Revellers don eclectic costumes for New Orleans Mardi Gras
Fancy dress designs included Donald Trump and a glamorous vampire.
Crowds of people lined the streets of New Orleans on Tuesday to celebrate Mardi Gras and bring carnival season to a close.
Families camped out from early in the morning to catch beads and stuffed animals thrown from float riders, while revellers took to the streets in elaborate or funny costumes evoking Marie Antoinette, president Donald Trump and glamorous vampires.
Other amused bystanders took in the chaotic scene from lawn chairs.
This year’s costume designs did not disappoint, and the French Quarter’s most famous street, Bourbon Street, and parallel Royal Street were crowded with costumed tourists and locals, many of them stopping each other for photographs.

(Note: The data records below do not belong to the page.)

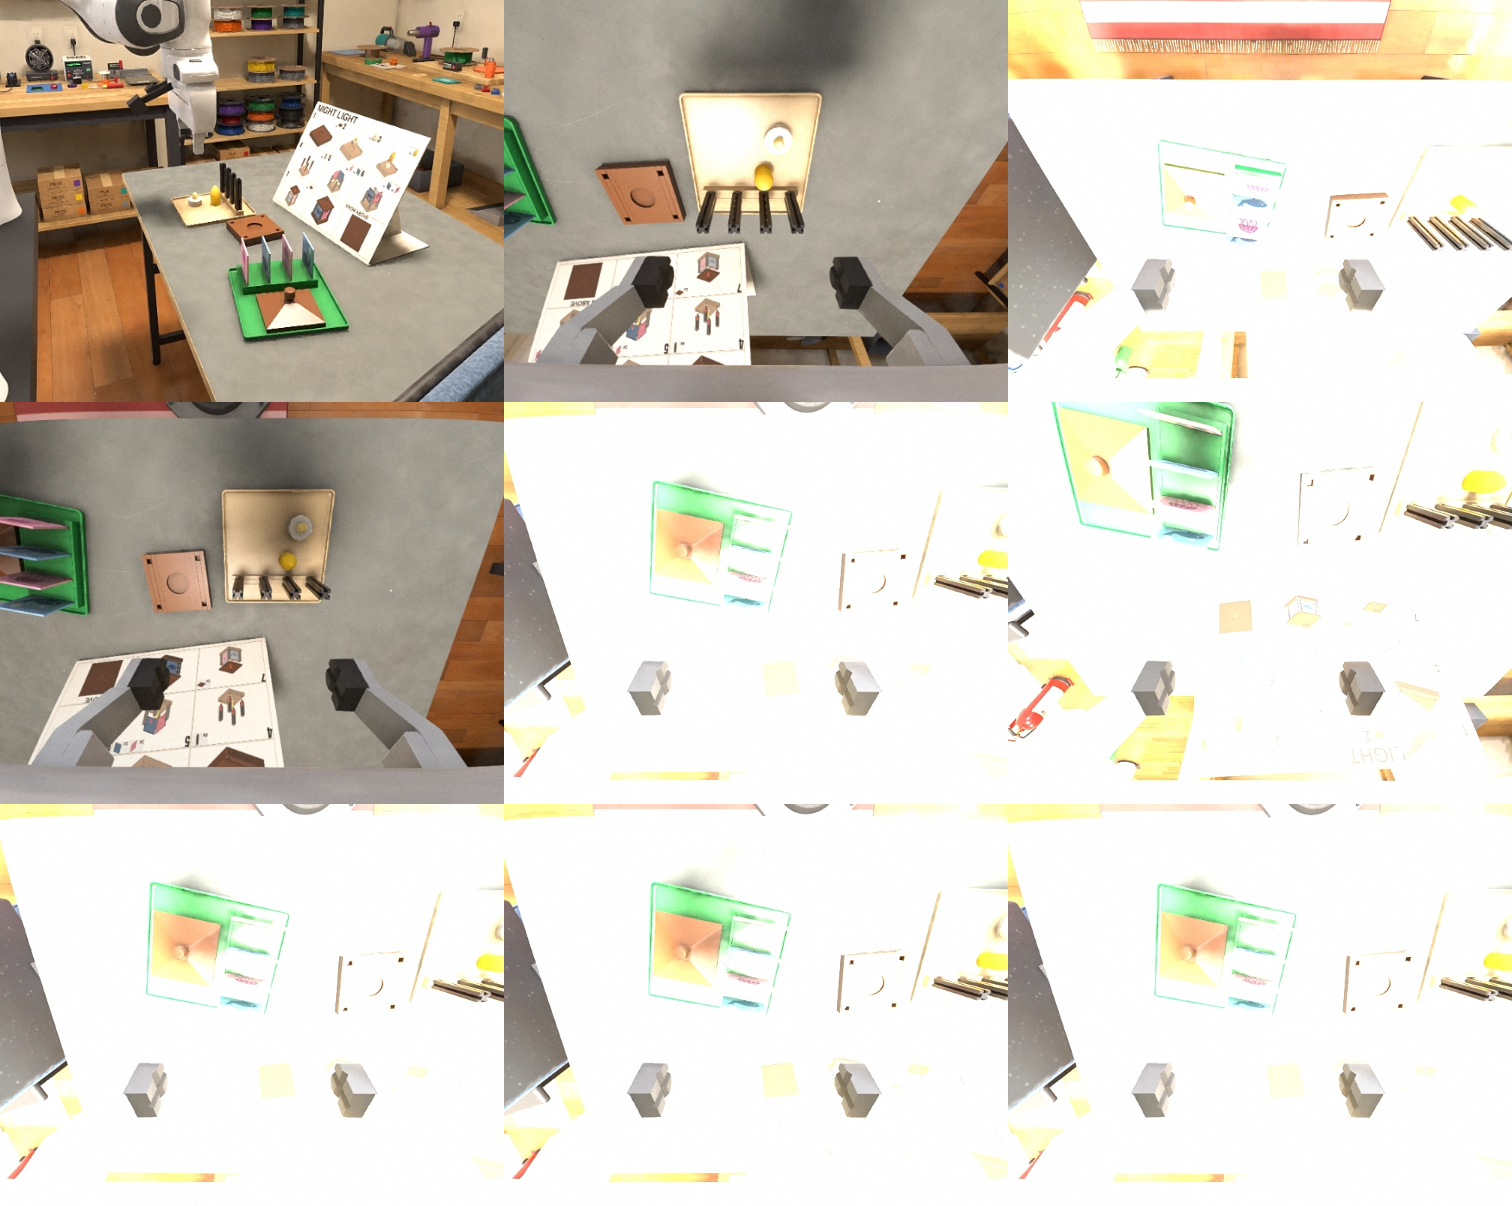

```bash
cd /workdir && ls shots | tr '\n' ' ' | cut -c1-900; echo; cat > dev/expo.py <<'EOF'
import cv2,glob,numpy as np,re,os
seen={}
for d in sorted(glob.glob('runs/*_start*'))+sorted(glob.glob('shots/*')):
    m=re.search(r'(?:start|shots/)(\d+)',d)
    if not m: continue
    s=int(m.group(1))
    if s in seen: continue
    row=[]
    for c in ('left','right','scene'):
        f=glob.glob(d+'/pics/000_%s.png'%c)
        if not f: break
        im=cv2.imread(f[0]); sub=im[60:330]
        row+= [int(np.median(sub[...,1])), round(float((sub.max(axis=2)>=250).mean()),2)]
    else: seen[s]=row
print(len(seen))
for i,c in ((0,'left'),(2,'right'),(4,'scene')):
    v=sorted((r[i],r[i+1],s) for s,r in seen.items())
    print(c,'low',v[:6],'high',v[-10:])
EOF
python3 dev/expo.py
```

One group dressed as pink flamingos. Two men, both dressed as Mr Trump, greeted each other in the crowd.
Other costumes included Mr and Mrs Potato Head, Pac Man and Mrs Pac Man, as well as an angel of death with black wings and a halo.
Shannon Abraham, from Reno, Nevada, said she had spent dozens of hours designing and making her elaborate silver-sequined dress.
She wore a big silver wig of curls and a pair of silver fangs to complete her look as a “Glampire Extraordinaire”.
Speaking of the people dressed up in the French Quarter, she said: “The effort that they’ve poured into this celebration and their costumes is extraordinary. And I like to be part of that. I like to contribute.”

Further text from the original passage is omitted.